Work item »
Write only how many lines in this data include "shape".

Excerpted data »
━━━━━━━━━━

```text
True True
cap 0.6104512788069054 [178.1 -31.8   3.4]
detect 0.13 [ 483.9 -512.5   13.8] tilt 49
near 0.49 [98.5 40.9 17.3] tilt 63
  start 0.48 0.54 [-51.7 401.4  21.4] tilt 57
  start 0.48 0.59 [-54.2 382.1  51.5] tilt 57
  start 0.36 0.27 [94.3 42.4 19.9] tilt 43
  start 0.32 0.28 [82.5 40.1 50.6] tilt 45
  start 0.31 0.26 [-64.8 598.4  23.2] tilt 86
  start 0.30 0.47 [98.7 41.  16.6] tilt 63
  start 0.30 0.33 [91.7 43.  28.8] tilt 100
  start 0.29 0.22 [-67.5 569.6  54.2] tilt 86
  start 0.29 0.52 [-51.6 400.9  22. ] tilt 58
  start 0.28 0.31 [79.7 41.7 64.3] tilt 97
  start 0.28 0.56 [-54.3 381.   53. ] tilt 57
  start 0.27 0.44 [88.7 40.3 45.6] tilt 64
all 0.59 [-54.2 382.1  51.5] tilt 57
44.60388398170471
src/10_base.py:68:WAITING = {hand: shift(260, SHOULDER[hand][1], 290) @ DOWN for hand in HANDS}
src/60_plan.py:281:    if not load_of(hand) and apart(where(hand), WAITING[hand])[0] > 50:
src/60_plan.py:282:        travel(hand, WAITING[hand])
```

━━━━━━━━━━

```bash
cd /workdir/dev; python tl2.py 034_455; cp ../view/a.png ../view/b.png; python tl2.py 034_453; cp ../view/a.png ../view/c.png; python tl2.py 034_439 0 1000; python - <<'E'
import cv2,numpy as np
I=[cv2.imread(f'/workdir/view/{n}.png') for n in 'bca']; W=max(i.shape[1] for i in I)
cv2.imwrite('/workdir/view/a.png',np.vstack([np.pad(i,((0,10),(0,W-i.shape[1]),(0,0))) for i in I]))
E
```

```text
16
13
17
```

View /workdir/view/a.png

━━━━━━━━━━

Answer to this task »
2